Рождение Йеспера. Рождение Никласа.
Сморщенный новорожденный младенец лежит у Анны на животе.
Такой сохранится их жизнь.
Жизнь в полароидных цветах.
Вспышка освещает их и превращает в статуи.
В статуи с кроваво-красными, как у инопланетян, зрачками.
Одна фотография, другая, третья.

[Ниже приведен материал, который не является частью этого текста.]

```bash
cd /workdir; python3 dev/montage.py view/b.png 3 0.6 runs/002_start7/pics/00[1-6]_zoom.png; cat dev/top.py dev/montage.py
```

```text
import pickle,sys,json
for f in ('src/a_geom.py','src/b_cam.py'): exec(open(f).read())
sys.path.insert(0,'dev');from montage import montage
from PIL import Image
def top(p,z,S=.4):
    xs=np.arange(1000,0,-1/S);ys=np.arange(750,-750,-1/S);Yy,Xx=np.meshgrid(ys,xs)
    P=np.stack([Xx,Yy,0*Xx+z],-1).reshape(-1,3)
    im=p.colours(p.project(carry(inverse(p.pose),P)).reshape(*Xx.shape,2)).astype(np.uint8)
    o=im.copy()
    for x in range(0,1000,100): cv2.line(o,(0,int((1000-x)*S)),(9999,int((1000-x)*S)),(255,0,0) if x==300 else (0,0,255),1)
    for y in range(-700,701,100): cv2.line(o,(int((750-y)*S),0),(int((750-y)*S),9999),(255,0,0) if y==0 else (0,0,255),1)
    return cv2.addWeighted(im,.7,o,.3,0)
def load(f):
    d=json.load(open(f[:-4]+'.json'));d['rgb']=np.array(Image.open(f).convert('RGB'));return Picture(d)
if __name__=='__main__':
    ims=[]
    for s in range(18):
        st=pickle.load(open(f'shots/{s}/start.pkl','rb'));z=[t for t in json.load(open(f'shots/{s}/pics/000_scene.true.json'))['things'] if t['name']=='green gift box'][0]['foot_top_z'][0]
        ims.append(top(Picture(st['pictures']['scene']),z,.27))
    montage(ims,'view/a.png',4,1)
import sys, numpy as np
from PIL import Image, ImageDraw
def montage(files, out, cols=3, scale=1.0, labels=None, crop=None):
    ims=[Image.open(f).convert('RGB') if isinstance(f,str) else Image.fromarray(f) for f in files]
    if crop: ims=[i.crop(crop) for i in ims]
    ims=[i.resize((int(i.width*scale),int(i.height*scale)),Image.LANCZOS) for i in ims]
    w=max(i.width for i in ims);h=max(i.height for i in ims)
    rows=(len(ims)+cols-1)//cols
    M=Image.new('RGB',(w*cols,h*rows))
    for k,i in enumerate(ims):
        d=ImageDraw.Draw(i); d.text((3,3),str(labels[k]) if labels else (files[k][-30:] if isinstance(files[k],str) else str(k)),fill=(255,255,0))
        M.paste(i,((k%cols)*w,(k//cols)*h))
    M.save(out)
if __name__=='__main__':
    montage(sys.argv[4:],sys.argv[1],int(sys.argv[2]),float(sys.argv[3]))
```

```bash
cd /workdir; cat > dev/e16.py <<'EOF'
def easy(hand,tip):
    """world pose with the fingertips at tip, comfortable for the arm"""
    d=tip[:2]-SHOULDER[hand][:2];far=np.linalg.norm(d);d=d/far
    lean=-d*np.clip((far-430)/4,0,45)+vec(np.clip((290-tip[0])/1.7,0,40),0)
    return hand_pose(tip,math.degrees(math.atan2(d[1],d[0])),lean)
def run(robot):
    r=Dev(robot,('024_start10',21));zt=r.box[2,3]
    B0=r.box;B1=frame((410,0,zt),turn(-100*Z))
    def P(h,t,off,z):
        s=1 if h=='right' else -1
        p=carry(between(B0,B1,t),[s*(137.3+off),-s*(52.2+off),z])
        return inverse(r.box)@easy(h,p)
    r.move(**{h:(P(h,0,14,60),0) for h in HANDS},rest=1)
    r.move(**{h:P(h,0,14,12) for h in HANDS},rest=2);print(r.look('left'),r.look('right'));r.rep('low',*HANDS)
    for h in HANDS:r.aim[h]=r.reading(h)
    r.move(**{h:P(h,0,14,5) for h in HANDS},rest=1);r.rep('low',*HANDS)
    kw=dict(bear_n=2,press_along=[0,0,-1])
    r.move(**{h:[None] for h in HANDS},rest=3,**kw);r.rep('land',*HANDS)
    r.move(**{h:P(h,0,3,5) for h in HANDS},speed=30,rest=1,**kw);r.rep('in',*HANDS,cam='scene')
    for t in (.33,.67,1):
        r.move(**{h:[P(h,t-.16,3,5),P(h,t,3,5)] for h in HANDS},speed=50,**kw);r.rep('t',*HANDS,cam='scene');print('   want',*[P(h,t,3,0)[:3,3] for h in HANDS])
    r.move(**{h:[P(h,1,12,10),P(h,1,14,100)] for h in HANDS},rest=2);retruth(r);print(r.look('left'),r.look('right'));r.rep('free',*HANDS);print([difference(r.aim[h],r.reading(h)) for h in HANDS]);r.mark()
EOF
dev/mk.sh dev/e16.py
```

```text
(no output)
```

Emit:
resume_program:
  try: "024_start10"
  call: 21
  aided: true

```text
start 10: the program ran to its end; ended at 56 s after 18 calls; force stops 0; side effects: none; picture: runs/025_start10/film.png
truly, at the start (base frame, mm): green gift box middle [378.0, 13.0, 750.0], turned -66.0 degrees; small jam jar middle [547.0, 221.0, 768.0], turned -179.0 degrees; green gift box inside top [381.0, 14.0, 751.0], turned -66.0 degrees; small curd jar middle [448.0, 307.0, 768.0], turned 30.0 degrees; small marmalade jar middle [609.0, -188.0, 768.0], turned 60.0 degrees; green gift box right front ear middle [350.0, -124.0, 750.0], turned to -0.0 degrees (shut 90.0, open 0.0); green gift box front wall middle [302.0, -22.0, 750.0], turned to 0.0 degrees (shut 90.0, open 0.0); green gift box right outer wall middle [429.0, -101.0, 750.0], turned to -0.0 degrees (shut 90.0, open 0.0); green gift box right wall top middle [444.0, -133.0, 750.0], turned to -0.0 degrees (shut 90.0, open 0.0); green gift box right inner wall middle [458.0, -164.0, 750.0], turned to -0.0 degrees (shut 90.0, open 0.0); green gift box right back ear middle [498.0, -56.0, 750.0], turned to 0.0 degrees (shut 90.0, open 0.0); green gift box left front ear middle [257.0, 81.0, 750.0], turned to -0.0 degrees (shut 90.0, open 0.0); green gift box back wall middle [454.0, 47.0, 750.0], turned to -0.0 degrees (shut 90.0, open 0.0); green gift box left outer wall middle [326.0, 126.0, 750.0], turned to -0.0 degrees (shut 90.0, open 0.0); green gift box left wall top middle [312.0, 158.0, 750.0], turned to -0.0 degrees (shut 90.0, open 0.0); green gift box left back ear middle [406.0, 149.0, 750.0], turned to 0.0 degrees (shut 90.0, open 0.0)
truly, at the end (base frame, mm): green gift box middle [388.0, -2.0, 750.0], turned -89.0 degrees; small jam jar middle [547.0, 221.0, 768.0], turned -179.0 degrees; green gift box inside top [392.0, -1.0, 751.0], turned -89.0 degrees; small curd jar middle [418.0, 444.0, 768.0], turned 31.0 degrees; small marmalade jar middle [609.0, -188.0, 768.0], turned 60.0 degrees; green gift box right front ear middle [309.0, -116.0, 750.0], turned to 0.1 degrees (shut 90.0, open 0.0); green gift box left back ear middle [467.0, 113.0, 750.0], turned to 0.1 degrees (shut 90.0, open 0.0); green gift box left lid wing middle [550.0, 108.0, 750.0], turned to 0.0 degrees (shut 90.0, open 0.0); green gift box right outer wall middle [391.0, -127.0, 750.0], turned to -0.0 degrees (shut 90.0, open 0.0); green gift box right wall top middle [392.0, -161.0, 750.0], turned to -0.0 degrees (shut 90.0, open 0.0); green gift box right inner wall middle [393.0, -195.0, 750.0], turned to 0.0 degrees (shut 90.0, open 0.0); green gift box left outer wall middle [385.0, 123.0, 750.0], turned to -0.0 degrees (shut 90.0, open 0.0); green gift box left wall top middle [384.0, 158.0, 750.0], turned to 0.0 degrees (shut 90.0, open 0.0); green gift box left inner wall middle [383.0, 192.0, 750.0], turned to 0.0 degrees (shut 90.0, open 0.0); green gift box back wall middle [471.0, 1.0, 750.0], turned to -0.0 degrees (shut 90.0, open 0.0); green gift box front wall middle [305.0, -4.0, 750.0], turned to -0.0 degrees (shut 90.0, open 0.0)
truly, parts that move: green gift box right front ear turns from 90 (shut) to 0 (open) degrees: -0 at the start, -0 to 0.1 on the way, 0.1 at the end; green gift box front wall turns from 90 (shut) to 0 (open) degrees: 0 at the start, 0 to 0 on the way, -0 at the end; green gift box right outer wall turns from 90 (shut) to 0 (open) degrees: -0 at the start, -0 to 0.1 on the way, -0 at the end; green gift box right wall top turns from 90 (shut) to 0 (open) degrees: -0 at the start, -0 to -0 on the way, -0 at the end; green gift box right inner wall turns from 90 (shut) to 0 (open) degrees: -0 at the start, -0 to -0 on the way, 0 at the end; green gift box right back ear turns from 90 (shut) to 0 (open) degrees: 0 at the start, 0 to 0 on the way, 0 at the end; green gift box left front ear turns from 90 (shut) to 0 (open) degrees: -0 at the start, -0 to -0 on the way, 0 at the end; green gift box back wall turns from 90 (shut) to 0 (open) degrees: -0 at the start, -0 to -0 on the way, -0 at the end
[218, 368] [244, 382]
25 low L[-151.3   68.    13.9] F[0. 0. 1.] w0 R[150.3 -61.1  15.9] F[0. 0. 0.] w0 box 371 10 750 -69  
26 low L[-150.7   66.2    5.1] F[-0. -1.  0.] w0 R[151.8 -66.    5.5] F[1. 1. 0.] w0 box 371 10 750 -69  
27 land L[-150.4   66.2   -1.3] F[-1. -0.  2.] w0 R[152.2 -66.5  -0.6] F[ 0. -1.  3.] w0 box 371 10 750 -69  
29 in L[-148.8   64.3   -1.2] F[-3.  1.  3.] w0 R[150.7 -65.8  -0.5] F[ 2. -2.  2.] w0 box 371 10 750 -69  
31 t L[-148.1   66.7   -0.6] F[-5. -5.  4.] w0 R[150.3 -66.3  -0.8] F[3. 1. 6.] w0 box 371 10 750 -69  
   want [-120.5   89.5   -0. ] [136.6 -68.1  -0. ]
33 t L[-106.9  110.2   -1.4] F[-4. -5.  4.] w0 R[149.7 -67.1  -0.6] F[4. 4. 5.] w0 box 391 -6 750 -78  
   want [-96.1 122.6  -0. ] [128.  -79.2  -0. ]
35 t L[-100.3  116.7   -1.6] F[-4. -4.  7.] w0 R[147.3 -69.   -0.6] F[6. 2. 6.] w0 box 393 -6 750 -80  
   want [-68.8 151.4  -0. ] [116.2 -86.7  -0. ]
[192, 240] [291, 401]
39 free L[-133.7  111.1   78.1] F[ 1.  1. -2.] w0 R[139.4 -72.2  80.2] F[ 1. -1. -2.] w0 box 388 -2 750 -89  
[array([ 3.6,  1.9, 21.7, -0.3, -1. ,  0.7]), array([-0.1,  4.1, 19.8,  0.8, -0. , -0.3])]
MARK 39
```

Их жизнь запротоколирована, систематизирована и каталогизирована.
Засвидетельствована.
Она не канет в Лету.
Что-то да сохранится.
Например, призраки с красными светящимися глазами.
Хокан протоколирует без устали, чтобы наконец проступил тайный смысл.
Будто во всем этом можно разглядеть какой-то чертеж.
Хокан ищет ответ на вопрос, который не может сформулировать.
И продолжает пополнять свой склад.
Хокан хранит письма, использованные билеты и зонтики от коктейлей.
Копит доказательства того, что он действительно существует. Документирует и протоколирует, коллекционирует и архивирует.
Целая жизнь, запечатленная в полароидных снимках и видеокассетах, — чтобы сохранить то, что сохранить невозможно; чтобы удержать то, что удержать нельзя, — жизнь утекает сквозь пальцы, как песок, но Хокан продолжает собирать снимки и видеокассеты — чтобы найти хотя бы след сокровенной истины, которой, может быть, никогда и не было.
Чтобы забыть, что от Саккары остался лишь песок.
Саккара — некрополь Мемфиса, бывшего в свое время столицей Египта. Сейчас от великой цивилизации остались только гробницы фараонов — свидетели минувших времен.
В 1988 году Хокан и Анна отправились на неделю чартерным рейсом в Египет. Хокан, как обычно, фотографировал, Анна мучилась желудком. Во время одной из экскурсий они на полчаса остановились в Саккаре.
Анна сидела в автобусе, потому что ей было плохо, а Хокан пошел фотографировать.
От Саккары остался лишь песок.
Хокан пытается навести порядок в хаосе. Он чувствует, что должен это сделать. Но у него не хватает ресурсов для решения этой задачи.
Что-то не сходится в уравнении. Кто-то перемешал все цвета на кубике Рубика.
Но Хокан просто обязан попробовать навести порядок в хаосе. Он должен перекрутить кубик, чтобы все цвета вернулись на свое место.
Словно играешь в дженьгу, а тебя кто-то все время толкает под локоть.
Словно играешь в тетрис, где фигуры все падают и падают, и сначала их еще удается укладывать в ровные ряды, которые исчезают один за другим, но сверху падают все новые и новые, без остановки, нескончаемым потоком, и хотя Хокан пытается сортировать и избавляться от них как можно быстрее, но фигуры все падают и падают и в конце концов нагромождаются друг на друга, и Хокан погибает между фигурами и верхней границей поля — GAME OVER. Хокан — мертвец, игрок, не справившийся с заданием. Именно этому его учит игра: сколько бы он ни бился, чего бы он ни достиг, в итоге он все равно проиграет.